The opinion of the court was delivered by: Hon. Dennis M. Cavanaugh




This matter comes before the Court upon a second motion to dismiss by Defendant Tamils Rehabilitation Organization, Inc. ("TRO-USA" or "Defendant") pursuant to Federal Rule of Civil Procedure 12(b)(1). Pursuant to Federal Rule of Civil Procedure 78, no oral argument was heard. After considering the submissions of all parties, and for the reasons set forth below, it is the decision of this Court that Defendant's motion is denied.


TRO-USA was incorporated in 1994 under the laws of Maryland. In its August 26, 2010 Opinion, this Court granted TRO-USA's motion to dismiss in part and dismissed several counts of Plaintiffs' Complaint. However, this Court denied TRO-USA's motion to dismiss with regard to Count One,*fn2 which alleges TRO-USA is liable, pursuant to the Alien Tort Statute ("ATS") for the deaths and injuries caused by five specific bombings by the Liberation Tamil Tigers Eelam ("LTTE") that occurred in Sri Lanka in 2007 and 2008. The Complaint alleges that TRO-USA is directly responsible for those bombings because it allegedly functioned as a "front group" for the collection of funds for the LTTE. In denying TRO-USA's motion to dismiss Count One, this Court considered whether a corporation could be sued under the ATS, and found that corporate liability does in fact exist.


TRO-USA has moved a second time to dismiss Count One of the Complaint, arguing that this Court lacks subject matter jurisdiction because a corporation cannot be liable under the ATS.*fn3

TRO-USA's entire argument is based on the recent Second Circuit decision in Kiobel, et al. v. Royal Dutch Petroleum, et al., 621 F.3d 111 (2d Cir. 2010), which came down after this Court's August 26, 2010 Opinion. In Kiobel, the Second Circuit held that the scope of liability under the ATS does not extend to corporations. Id. at 145.

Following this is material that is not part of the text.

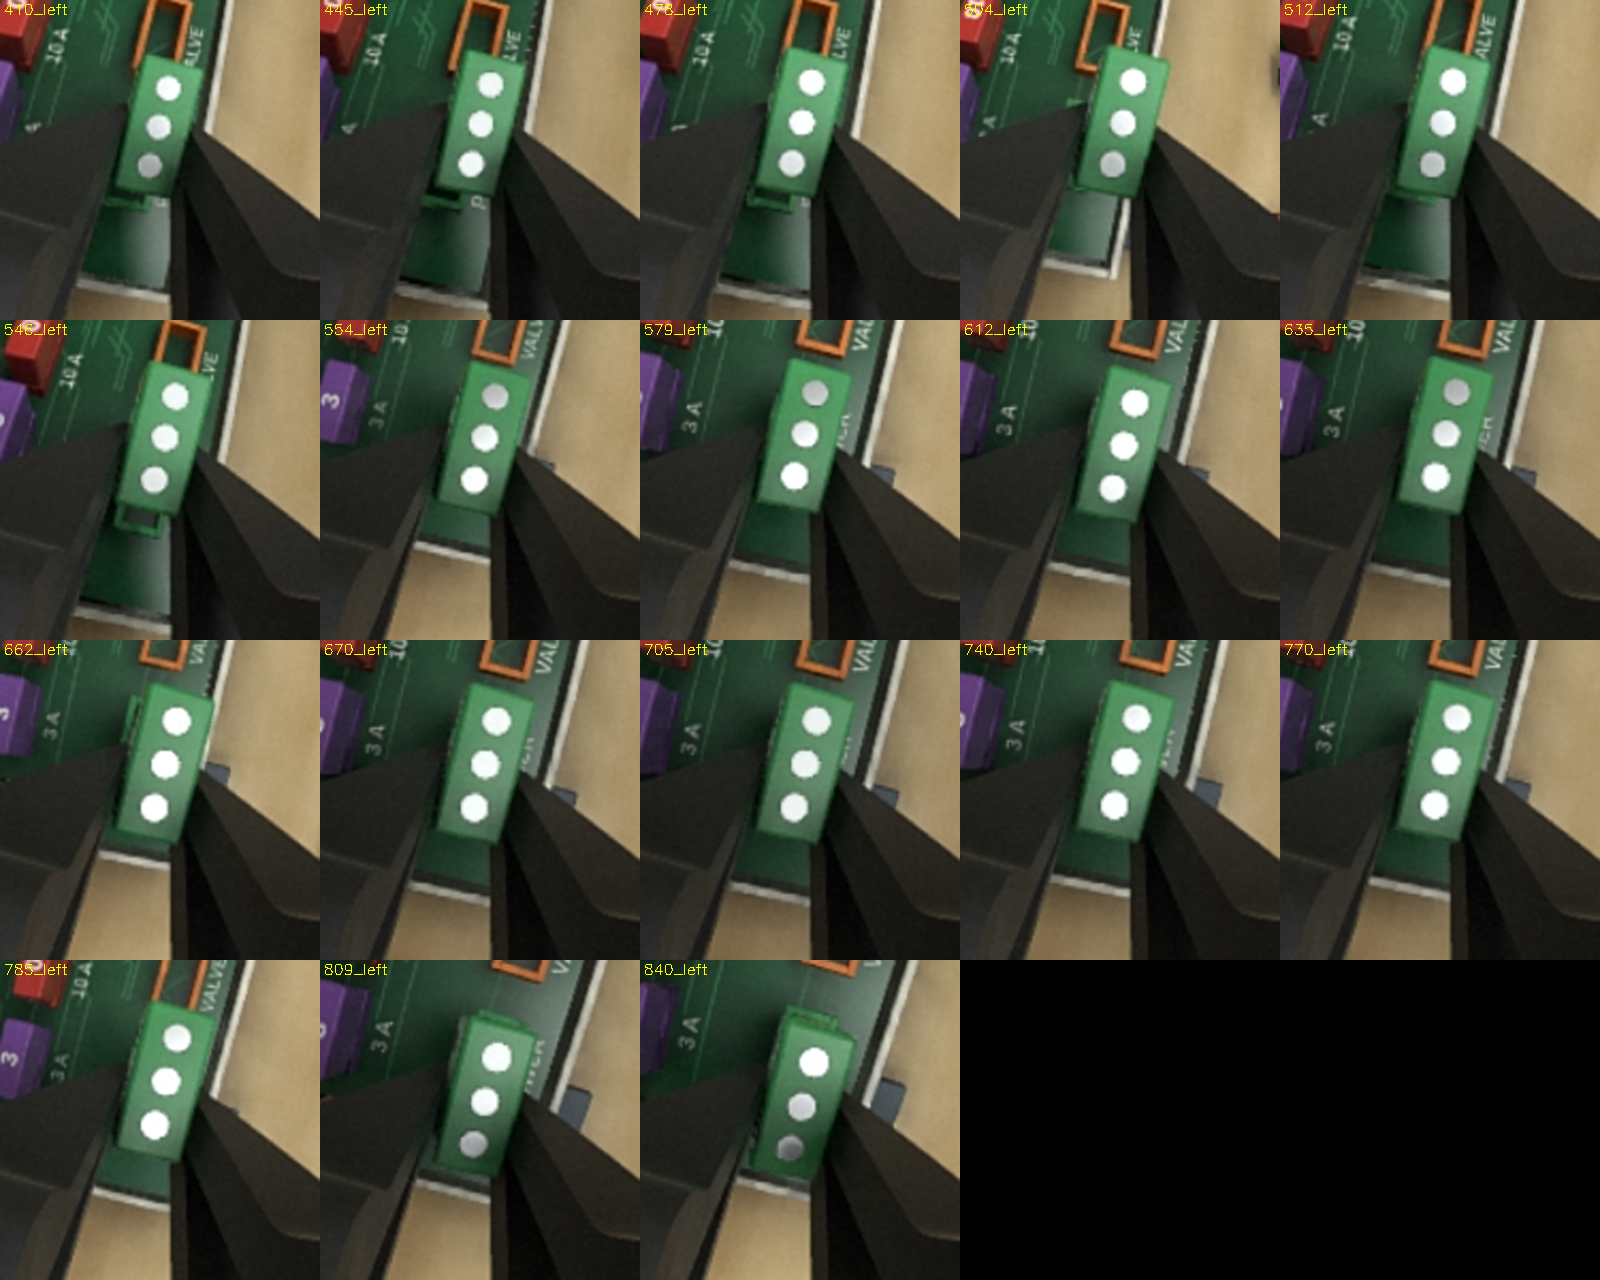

In response, Plaintiff puts forth several arguments as to why the Second Circuit's decision in Kiobel is flawed and incorrect. However, it is not up to this Court to determine the soundness of the Second Circuit decision, nor does this Court have any reason to address such issues. The Kiobel decision is not binding on this Court, and at most it represents a circuit split on the issue of corporate liability under the ATS.

This Court previously considered and rejected TRO-USA's argument that corporate liability is unavailable under the ATS. Despite TRO-USA's urging, this Court is not persuaded that it must now find there is no corporate liability under the ATS simply because that was the result reached by the Second Circuit. In its previous Opinion, this Court stated: "In the absence of Third Circuit precedent, in accordance with the Second Circuit Court of Appeals and the Eleventh Circuit Court of Appeals, this Court concludes that to the extent private individuals are subject to liability under the ATS, corporations are equally subject to liability." At the outset, it is worth noting that the Second Circuit precedent this Court relied on dealt with the issue of individual liability, and the Eleventh Circuit precedent was on the issue of corporate liability. Regardless, as noted above, the Kiobel decision represents a circuit split and does not invalidate the Eleventh Circuit's finding that corporate liability exists under the ATS. TRO-USA would have this Court disregard the Eleventh Circuit decisions affirming corporate liability under the ATS because, in TRO-USA's view, the Eleventh Circuit "has not conducted a careful analysis" of the issue, but this Court is wholly unconvinced.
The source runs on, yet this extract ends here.